The concert is set for Saturday, Oct. 22, at 7:30 p.m. in the Latchis Theatre at 50 Main Street.
NSF awards grant to Rich Earth Institute
BRATTLEBORO >> The Rich Earth Institute has secured $830,000 as part of a $3 million grant in research funding from the National Science Foundation.
As part of an interdisciplinary team led by Nancy Love and Krista Wigginton at the University of Michigan, the Institute will develop and test an array of urine treatment and processing methods. The goal is to determine the most effective, economical, and energy-efficient methods for transforming urine into a safe, practical, and aesthetically pleasing alternative to synthetic fertilizer. Other collaborators include the University of Buffalo, New Water ReSources Inc. and Hampton Roads Sanitation District.

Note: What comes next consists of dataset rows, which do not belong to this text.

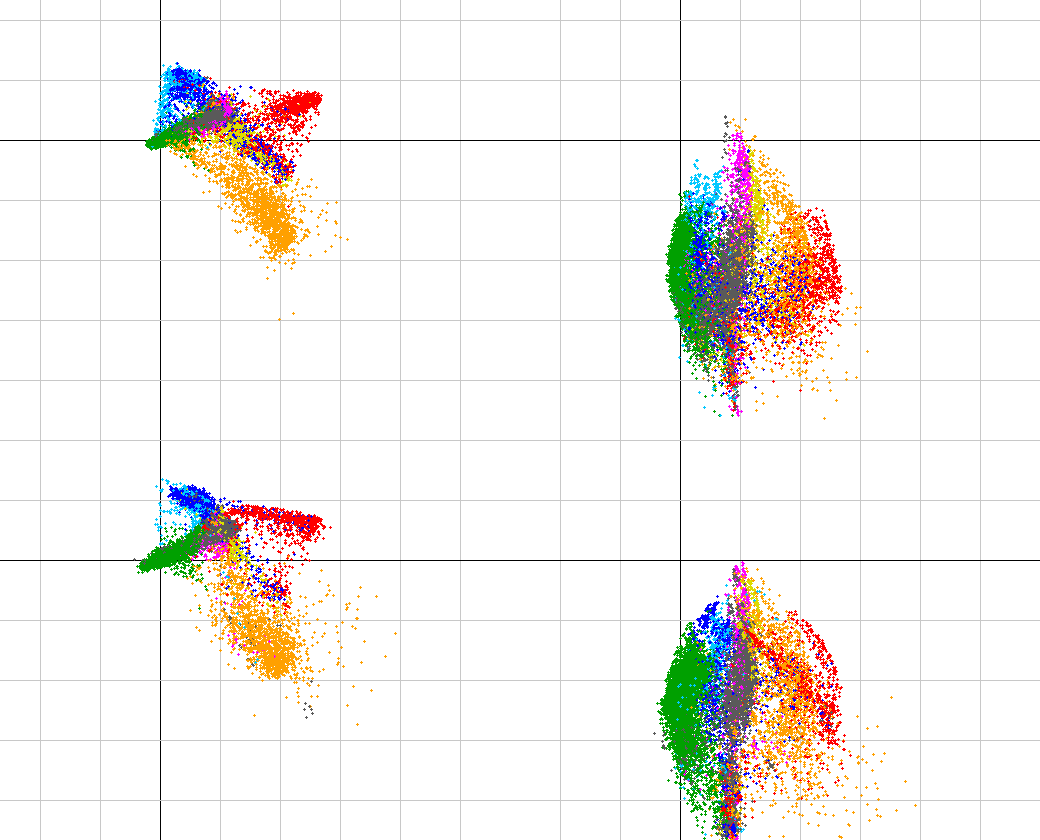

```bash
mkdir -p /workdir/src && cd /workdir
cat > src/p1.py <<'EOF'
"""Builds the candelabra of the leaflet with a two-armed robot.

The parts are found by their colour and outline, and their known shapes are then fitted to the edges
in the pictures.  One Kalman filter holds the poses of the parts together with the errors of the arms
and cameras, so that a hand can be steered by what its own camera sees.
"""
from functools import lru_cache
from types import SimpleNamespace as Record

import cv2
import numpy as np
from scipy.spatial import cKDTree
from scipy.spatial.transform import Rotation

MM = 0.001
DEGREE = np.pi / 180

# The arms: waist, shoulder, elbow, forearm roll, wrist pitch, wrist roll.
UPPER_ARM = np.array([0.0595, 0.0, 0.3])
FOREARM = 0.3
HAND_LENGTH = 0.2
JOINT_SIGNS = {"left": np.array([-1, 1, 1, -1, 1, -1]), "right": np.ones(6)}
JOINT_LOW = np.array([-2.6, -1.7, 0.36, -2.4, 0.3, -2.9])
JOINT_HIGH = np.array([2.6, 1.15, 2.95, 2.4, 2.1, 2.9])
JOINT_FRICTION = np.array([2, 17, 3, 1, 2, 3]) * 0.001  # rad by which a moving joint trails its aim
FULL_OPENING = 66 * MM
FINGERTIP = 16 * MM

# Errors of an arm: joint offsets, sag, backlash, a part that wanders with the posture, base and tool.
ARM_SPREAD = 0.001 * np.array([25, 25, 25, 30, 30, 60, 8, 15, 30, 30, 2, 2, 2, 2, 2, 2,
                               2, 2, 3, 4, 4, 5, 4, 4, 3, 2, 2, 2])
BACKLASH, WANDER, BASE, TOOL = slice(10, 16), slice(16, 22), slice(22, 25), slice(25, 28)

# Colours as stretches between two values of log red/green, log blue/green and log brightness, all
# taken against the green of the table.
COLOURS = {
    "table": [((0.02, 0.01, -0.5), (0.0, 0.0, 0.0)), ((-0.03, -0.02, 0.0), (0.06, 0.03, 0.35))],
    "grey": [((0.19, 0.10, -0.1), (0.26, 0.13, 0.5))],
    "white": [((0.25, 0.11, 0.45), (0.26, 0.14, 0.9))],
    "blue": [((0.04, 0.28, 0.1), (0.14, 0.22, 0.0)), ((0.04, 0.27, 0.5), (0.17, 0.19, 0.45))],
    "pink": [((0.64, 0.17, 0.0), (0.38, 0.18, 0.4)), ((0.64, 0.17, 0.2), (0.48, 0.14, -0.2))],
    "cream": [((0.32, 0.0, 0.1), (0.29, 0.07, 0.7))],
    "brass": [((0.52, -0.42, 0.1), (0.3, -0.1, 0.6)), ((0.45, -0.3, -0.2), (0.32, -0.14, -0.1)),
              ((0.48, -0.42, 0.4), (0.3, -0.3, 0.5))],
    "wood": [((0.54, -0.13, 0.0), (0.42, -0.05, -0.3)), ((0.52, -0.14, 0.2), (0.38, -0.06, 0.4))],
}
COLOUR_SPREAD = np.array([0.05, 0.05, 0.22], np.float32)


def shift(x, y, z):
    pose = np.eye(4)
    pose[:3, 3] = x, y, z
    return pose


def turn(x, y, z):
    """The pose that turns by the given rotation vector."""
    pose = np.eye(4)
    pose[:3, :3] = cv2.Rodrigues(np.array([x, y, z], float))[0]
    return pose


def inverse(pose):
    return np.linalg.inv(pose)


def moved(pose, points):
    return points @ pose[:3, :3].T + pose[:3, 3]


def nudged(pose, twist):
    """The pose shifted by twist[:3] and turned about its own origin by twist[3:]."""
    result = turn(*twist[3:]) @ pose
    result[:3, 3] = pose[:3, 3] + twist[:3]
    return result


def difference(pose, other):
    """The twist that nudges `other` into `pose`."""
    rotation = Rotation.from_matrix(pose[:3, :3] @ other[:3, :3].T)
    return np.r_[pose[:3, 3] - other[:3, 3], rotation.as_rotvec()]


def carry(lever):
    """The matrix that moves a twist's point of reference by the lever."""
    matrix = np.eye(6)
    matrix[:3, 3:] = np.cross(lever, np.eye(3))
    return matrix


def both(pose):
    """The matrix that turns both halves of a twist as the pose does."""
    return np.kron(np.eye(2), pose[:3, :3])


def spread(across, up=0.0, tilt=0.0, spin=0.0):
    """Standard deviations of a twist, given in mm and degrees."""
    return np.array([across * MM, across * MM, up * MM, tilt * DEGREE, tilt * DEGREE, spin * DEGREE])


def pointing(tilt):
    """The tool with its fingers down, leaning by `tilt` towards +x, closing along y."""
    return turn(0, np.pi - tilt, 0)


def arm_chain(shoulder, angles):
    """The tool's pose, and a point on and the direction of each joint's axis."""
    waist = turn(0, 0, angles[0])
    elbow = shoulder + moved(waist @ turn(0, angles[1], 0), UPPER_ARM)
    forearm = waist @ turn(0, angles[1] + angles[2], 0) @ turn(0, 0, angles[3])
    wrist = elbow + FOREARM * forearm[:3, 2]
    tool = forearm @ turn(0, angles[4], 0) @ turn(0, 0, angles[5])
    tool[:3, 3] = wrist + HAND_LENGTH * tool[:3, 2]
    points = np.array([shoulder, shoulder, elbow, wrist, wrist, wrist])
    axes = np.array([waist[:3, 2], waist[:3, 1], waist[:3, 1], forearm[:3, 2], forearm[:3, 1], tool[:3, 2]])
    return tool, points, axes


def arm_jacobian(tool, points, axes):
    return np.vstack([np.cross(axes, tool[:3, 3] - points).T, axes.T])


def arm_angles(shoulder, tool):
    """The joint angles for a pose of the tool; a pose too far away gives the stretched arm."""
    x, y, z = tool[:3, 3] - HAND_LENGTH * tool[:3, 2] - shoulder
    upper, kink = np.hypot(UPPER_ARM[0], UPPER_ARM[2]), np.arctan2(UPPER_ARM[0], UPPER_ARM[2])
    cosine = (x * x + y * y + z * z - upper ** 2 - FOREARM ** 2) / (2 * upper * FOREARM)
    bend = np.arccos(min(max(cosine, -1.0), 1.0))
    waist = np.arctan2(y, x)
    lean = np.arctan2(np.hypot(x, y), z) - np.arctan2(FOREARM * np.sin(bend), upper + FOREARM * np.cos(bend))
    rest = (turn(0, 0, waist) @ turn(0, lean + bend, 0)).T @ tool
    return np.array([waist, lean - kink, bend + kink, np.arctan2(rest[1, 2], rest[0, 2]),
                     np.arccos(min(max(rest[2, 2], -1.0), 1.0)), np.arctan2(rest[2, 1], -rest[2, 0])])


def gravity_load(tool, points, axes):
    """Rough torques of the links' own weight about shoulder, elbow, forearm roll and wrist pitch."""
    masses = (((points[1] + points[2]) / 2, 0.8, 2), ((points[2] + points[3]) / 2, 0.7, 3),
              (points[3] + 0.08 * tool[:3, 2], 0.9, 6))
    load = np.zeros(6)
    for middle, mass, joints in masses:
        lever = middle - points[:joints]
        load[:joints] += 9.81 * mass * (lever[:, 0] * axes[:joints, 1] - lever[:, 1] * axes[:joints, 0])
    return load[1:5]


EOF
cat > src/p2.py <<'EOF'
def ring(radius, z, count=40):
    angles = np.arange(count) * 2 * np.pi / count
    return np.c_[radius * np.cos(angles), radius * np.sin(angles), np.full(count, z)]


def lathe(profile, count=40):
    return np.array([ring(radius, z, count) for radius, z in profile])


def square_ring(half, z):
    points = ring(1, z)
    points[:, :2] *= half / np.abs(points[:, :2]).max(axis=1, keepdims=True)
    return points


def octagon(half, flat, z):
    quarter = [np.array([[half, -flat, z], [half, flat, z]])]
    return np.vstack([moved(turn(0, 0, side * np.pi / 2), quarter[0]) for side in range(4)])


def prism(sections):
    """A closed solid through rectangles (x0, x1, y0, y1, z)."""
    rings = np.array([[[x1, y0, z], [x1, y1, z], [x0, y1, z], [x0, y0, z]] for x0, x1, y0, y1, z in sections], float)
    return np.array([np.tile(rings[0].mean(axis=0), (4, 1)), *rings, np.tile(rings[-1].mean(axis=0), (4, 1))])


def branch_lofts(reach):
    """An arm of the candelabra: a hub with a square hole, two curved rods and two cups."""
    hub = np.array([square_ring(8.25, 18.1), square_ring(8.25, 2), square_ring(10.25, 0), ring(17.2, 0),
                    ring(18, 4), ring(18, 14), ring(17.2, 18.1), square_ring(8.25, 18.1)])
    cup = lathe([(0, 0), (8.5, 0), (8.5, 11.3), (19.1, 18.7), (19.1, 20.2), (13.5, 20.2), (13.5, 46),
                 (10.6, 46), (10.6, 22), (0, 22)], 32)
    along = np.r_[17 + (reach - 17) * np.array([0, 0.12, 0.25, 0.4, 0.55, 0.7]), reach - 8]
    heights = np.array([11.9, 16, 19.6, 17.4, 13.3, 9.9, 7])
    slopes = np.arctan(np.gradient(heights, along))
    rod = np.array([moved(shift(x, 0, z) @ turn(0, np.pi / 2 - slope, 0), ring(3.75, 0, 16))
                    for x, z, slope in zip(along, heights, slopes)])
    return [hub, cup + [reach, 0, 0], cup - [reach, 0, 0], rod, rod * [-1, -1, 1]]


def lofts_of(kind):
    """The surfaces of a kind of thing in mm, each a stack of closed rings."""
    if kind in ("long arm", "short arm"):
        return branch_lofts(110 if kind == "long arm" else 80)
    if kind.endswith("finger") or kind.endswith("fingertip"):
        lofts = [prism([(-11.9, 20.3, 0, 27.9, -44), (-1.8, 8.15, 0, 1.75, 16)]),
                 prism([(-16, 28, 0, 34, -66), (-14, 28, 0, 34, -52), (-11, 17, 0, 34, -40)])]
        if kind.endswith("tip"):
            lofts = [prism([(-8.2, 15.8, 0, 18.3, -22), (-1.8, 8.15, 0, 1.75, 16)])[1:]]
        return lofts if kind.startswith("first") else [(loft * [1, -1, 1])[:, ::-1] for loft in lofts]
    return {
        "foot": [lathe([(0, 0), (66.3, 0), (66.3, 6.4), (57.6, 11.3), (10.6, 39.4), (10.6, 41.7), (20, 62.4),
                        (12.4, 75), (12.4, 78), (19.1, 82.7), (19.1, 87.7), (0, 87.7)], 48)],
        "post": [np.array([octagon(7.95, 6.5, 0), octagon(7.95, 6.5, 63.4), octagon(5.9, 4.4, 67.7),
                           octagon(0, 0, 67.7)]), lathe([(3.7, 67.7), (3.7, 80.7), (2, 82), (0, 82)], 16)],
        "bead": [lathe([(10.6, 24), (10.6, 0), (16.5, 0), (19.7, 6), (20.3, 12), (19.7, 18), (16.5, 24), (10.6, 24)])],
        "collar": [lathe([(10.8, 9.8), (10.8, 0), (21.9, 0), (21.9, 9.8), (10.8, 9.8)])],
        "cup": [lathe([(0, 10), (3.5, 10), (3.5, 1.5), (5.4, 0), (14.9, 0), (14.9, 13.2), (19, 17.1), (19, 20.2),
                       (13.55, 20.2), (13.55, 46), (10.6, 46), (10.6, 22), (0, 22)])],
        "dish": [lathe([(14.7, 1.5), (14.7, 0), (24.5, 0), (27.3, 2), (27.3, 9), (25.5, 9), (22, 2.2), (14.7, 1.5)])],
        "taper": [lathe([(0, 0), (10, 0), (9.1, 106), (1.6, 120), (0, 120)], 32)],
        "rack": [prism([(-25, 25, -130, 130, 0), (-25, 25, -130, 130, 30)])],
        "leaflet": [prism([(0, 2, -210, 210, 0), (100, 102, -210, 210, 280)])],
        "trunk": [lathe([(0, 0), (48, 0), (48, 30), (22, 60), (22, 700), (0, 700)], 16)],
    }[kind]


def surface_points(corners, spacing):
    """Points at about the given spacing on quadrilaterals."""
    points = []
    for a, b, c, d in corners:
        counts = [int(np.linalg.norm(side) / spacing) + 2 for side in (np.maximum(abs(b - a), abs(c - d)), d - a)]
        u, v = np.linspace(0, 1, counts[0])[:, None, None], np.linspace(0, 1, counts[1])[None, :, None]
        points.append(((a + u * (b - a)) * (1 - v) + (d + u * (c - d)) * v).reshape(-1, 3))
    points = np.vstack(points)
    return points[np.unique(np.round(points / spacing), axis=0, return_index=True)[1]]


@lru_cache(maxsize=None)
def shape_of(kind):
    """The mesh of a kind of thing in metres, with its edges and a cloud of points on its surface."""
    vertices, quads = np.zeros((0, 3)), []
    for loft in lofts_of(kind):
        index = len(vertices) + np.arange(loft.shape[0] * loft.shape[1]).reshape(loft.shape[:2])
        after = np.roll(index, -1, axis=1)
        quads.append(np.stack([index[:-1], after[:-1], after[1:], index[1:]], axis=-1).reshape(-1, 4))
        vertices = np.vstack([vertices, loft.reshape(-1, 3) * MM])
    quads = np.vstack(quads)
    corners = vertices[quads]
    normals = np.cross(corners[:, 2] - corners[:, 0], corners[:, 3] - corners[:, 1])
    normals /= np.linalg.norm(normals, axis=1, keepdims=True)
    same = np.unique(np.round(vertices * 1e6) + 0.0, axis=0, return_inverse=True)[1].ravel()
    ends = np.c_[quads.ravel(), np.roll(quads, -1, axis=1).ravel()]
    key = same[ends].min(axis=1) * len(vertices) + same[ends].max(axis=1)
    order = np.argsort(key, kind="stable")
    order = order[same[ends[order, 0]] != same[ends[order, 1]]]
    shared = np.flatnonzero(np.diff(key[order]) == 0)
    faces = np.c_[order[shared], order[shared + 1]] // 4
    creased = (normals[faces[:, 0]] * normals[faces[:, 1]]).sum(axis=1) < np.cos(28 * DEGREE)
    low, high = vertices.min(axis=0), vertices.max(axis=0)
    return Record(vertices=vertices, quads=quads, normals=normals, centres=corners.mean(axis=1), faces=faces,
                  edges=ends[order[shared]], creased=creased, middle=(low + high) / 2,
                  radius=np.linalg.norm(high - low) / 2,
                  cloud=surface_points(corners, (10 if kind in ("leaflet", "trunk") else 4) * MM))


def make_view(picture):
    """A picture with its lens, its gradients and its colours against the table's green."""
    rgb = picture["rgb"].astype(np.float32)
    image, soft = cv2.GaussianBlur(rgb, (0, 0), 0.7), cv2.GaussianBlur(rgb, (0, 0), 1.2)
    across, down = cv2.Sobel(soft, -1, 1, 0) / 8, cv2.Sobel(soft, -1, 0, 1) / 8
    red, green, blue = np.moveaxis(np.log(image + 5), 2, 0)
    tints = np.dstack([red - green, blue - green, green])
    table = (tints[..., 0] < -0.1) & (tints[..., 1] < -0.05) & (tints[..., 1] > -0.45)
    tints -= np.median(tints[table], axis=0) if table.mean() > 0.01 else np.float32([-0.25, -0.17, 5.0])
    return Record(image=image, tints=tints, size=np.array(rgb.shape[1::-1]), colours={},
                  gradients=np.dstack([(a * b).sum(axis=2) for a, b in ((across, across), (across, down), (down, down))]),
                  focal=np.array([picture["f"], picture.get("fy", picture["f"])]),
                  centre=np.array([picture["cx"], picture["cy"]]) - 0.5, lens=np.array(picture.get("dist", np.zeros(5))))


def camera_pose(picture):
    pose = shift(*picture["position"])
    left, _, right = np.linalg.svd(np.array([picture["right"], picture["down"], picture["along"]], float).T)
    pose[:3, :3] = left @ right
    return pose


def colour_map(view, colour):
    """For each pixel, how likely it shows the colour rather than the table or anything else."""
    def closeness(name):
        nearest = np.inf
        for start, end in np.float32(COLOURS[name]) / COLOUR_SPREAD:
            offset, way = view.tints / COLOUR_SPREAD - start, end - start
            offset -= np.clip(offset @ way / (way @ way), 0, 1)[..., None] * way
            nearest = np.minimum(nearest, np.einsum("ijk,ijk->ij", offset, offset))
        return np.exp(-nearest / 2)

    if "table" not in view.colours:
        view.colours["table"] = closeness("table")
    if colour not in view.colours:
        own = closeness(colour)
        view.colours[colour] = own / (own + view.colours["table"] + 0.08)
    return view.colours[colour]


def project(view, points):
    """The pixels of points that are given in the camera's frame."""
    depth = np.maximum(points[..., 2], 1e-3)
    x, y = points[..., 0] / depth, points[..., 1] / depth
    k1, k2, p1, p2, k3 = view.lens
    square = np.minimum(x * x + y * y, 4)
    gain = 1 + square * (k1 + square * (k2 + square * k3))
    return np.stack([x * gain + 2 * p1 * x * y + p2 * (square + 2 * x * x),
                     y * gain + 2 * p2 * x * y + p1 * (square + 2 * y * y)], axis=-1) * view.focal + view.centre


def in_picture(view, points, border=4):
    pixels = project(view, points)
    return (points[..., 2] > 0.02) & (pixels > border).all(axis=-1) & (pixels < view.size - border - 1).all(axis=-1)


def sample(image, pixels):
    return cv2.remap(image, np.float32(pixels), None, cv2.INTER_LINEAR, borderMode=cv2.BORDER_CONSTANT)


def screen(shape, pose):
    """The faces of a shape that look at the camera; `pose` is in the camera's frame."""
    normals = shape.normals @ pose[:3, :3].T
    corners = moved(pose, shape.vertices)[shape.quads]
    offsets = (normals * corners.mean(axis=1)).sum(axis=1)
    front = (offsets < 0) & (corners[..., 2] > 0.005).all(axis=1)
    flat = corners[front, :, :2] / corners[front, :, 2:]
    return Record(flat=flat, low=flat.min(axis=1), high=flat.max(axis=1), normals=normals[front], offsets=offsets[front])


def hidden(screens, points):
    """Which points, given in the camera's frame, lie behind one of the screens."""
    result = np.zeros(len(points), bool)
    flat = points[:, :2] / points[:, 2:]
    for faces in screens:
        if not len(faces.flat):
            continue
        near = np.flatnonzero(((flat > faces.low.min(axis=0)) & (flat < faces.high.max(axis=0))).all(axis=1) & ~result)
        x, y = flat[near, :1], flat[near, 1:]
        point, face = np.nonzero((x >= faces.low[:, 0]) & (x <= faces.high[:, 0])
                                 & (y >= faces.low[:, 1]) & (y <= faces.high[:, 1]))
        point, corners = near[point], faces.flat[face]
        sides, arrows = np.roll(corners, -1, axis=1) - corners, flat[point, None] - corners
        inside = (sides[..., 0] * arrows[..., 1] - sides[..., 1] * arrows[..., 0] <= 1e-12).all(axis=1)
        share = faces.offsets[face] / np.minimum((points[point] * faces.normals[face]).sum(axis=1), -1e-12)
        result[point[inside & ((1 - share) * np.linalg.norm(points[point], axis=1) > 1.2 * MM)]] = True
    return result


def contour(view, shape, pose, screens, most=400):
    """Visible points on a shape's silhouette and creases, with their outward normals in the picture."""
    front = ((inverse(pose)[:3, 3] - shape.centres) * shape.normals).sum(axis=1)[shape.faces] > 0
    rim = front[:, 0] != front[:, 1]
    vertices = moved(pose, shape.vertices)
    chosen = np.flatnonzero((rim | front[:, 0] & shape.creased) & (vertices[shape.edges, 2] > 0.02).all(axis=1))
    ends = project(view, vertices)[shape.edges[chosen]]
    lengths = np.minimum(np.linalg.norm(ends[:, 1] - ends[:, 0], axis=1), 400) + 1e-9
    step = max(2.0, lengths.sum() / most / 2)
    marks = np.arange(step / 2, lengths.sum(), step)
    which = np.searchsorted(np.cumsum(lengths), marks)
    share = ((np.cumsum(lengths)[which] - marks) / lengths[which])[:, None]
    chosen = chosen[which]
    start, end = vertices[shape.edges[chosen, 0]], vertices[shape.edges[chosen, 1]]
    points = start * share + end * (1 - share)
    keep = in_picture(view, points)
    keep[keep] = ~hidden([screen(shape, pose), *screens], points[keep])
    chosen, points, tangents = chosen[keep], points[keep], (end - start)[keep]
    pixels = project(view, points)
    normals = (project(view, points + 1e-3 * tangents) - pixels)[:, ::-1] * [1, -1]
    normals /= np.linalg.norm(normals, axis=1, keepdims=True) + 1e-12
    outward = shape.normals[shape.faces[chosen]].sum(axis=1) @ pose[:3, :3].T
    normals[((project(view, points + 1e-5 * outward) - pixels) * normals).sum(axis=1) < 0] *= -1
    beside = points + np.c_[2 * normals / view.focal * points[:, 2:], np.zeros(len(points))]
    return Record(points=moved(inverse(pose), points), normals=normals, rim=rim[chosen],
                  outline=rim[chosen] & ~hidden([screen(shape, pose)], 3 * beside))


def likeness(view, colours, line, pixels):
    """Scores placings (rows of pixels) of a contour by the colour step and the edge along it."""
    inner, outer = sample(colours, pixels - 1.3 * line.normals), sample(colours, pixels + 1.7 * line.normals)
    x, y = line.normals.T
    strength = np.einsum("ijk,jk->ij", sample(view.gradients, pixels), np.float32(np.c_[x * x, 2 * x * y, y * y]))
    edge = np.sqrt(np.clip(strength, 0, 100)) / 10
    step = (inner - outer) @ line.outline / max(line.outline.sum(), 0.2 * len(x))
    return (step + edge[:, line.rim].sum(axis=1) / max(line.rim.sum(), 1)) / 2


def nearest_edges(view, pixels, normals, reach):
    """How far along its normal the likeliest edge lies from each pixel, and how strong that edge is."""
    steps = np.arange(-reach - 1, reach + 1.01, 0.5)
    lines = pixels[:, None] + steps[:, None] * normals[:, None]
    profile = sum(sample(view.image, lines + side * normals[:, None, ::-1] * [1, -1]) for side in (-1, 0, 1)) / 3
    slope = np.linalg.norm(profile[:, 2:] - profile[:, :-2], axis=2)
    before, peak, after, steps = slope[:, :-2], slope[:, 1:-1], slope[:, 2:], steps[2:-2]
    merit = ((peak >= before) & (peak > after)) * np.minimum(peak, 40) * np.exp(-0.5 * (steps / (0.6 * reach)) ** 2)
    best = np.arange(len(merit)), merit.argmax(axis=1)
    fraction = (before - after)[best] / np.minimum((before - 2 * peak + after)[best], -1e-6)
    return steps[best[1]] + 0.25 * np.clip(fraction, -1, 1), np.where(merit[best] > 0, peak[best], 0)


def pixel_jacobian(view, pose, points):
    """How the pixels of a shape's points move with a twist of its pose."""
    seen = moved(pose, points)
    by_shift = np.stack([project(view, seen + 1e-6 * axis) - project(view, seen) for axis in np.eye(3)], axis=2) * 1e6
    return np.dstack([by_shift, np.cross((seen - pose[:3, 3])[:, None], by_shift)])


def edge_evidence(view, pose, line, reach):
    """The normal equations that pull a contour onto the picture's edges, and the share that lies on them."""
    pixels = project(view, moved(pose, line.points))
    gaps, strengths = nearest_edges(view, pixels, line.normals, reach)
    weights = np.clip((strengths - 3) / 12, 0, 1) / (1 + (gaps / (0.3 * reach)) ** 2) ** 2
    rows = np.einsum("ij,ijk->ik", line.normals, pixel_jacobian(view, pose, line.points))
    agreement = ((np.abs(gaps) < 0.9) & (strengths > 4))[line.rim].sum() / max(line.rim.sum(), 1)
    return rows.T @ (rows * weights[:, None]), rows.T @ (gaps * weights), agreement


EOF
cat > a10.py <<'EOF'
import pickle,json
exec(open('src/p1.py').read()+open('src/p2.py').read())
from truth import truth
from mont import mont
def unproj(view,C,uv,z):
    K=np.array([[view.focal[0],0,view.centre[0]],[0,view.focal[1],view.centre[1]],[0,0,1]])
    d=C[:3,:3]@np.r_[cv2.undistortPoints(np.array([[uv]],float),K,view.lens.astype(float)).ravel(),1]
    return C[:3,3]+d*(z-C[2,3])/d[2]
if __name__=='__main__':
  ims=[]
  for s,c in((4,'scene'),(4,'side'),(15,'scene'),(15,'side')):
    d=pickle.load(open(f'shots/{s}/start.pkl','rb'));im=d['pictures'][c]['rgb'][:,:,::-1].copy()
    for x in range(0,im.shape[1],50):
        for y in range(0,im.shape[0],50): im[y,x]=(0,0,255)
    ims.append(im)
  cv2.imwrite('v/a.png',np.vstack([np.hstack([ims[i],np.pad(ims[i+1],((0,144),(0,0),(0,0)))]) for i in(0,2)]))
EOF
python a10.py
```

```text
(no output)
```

Additionally, social researchers will continue their investigation of attitudes toward urine recycling and the use of urine-derived fertilizers in agriculture. Through surveys and interviews the team will identify the major factors that influence people's attitudes toward urine recycling. This information will be used to create educational materials to promote public understanding of the benefits of diverting urine from the waste stream for beneficial use in agriculture.
Since 2011, the Rich Earth Institute has operated the nation's first community-scale urine recycling program. The initiative saves water, reduces pollution of local rivers and streams, and produces sustainable fertilizer for farms. This is accomplished by using waterless toilets and urinals to keep urine out of the wastewater system, and then reclaiming the nitrogen, phosphorus, and other elements for reuse as fertilizer.
Rich Earth local partners are Jay and Janet Bailey of Fairwinds Farm, Jesse Kayan and Cailtyn Burlett of Wild Carrot farm, and Linda and Dean Hamilton at Whetstone Valley Farm. These farmers have participated in field trials measuring the effect of urine-derived fertilizer applied to hayfields. Best Septic owners, Jeff and Lisa Ruggiero of Westminster, and operator Seth True have joined this effort by transporting thousands of gallons of urine each year and by providing urine-collecting portable toilets for public events.
This project would not have been possible without the participation of more than 200 Windham County residents who have collected and donated their urine using special toilets and portable urinals. With this new funding, Rich Earth will be able to expand its groundbreaking project to include more participants and take the research to new levels.